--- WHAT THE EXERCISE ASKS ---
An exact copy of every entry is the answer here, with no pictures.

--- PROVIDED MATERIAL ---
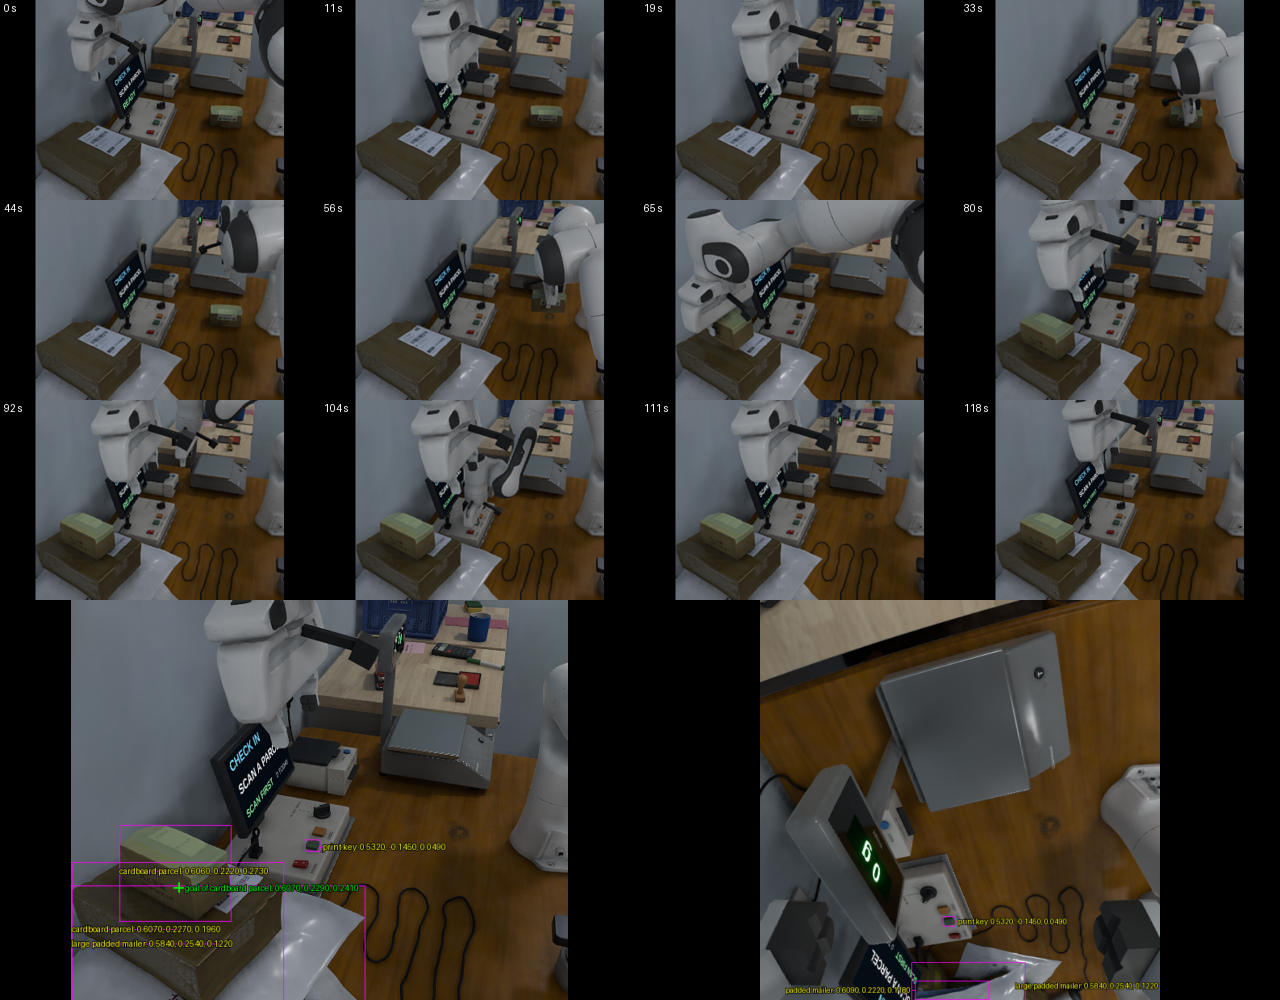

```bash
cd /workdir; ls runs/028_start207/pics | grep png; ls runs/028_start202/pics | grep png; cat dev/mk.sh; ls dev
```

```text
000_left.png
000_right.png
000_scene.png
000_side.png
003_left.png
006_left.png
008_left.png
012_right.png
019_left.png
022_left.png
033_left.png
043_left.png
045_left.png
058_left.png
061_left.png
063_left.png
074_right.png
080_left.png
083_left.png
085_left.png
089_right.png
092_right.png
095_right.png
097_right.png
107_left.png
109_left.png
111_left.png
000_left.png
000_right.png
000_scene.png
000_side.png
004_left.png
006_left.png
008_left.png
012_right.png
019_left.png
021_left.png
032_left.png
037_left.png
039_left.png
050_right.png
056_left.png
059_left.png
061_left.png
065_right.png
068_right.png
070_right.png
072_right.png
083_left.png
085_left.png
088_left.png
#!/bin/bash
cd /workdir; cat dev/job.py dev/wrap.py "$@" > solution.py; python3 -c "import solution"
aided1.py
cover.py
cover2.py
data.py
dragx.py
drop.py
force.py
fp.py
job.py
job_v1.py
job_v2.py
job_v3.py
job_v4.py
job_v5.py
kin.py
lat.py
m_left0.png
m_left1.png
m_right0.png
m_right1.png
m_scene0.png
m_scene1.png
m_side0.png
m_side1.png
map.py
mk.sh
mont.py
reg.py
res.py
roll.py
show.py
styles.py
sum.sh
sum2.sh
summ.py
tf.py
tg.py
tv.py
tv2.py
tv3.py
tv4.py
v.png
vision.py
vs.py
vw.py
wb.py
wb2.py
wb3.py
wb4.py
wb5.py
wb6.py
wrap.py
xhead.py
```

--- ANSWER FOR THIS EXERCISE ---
```bash
cd /workdir; ls runs/028_start207/pics | grep png; ls runs/028_start202/pics | grep png; cat dev/mk.sh; ls dev
```

```text
000_left.png
000_right.png
000_scene.png
000_side.png
003_left.png
006_left.png
008_left.png
012_right.png
019_left.png
022_left.png
033_left.png
043_left.png
045_left.png
058_left.png
061_left.png
063_left.png
074_right.png
080_left.png
083_left.png
085_left.png
089_right.png
092_right.png
095_right.png
097_right.png
107_left.png
109_left.png
111_left.png
000_left.png
000_right.png
000_scene.png
000_side.png
004_left.png
006_left.png
008_left.png
012_right.png
019_left.png
021_left.png
032_left.png
037_left.png
039_left.png
050_right.png
056_left.png
059_left.png
061_left.png
065_right.png
068_right.png
070_right.png
072_right.png
083_left.png
085_left.png
088_left.png
#!/bin/bash
cd /workdir; cat dev/job.py dev/wrap.py "$@" > solution.py; python3 -c "import solution"
aided1.py
cover.py
cover2.py
data.py
dragx.py
drop.py
force.py
fp.py
job.py
job_v1.py
job_v2.py
job_v3.py
job_v4.py
job_v5.py
kin.py
lat.py
m_left0.png
m_left1.png
m_right0.png
m_right1.png
m_scene0.png
m_scene1.png
m_side0.png
m_side1.png
map.py
mk.sh
mont.py
reg.py
res.py
roll.py
show.py
styles.py
sum.sh
sum2.sh
summ.py
tf.py
tg.py
tv.py
tv2.py
tv3.py
tv4.py
v.png
vision.py
vs.py
vw.py
wb.py
wb2.py
wb3.py
wb4.py
wb5.py
wb6.py
wrap.py
xhead.py
```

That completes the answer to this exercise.